37. This demonstration of the vanity of philosophical systems relating to the foundation of certainty, far from leading to skepticism, has a directly contrary tendency; for it makes us appreciate at their true value, the emptiness of our cavils, compares their impotence with the irresistible force of nature, and thus destroys that foolish pride which would make us superior to the laws imposed upon our understanding by the Creator himself; it places us in the channel through which the torrent of humanity has for ages run; and it disposes us to receive with sound philosophy what the laws of our nature force us to accept.[(3)]
[CHAPTER IV.]
EXISTENCE OF TRANSCENDENTAL SCIENCE IN THE ABSOLUTE INTELLECTUAL ORDER.

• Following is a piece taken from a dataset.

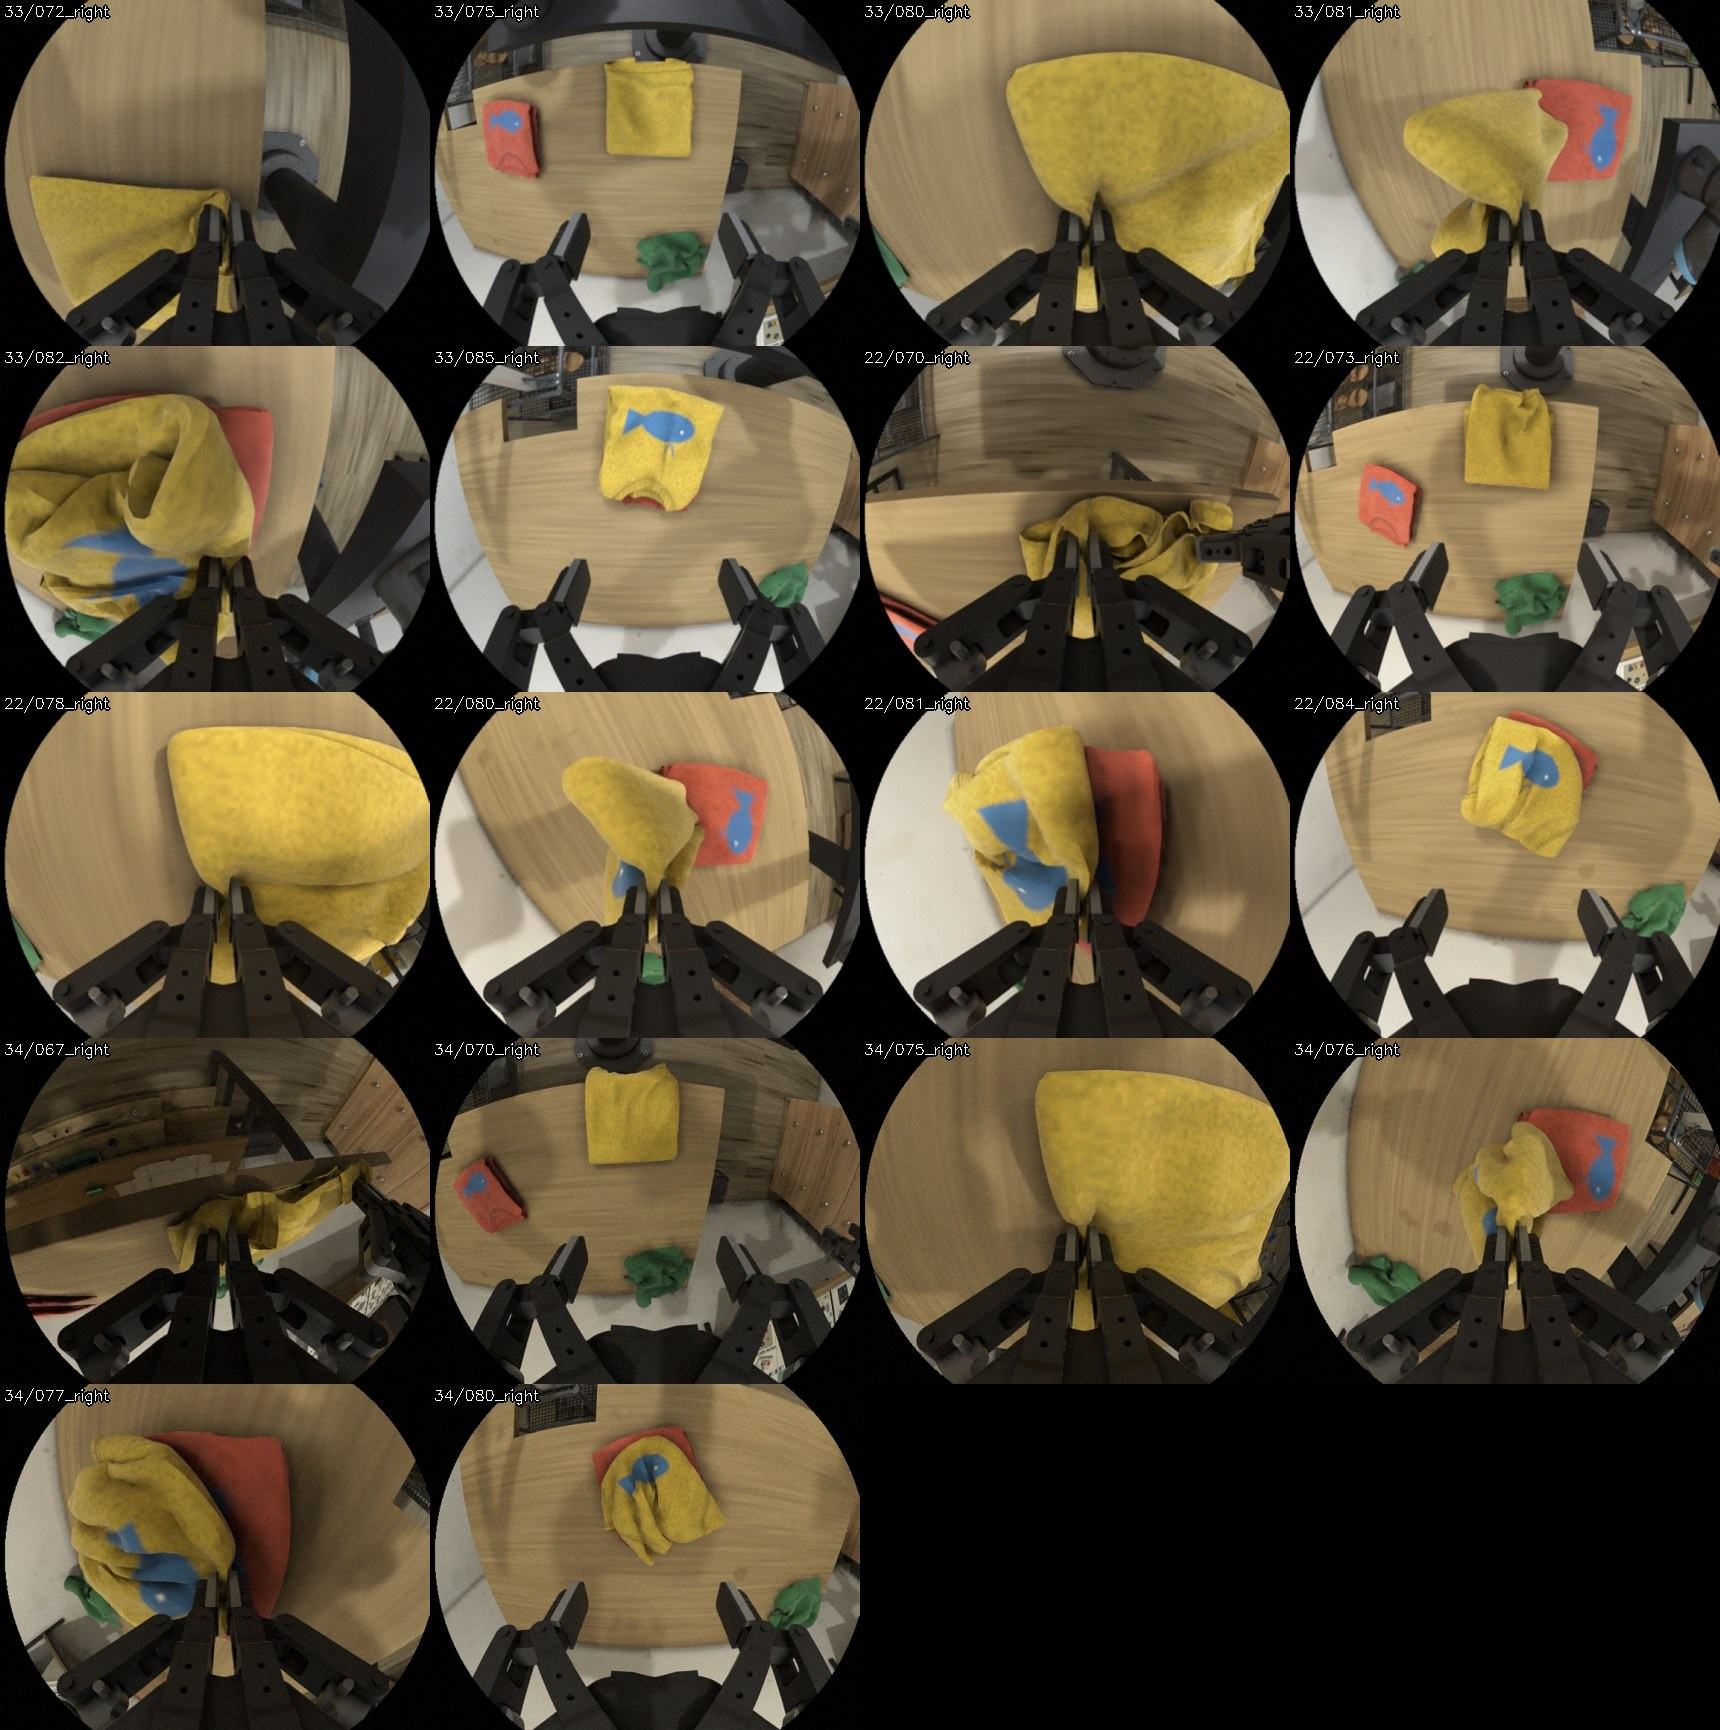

38. Philosophers have sought a first principle of human knowledge; each has assigned his own, and now after so much discussion it is doubtful who is right, or even if any one is right.
Before inquiring what the first principle is, they ought to have ascertained whether there be any such principle. We cannot suppose this last question to be answered affirmatively; for it is, as we shall hereafter see, susceptible of different solutions, according to the aspect under which it is seen.
The first principle of knowledge may be understood in either of two senses; as denoting one first truth from which all others flow, or as expressing a truth which we must suppose if we would not have all other truths disappear. In the former sense it is a spring from which the waters flow, which fertilize the intellect; in the second sense it is a point whereon to rest a great weight.
39. Is there any one truth from which all others flow? There is in reality, in the order of beings, in the universal intellectual order; but in the human intellectual order there is none.
40. There is in the order of beings one truth, the origin of all truths; for truth is reality, and there is one Being, author of all beings. This being is a truth,—truth itself,—the plenitude of truth,—for he is being by essence, the plenitude of being.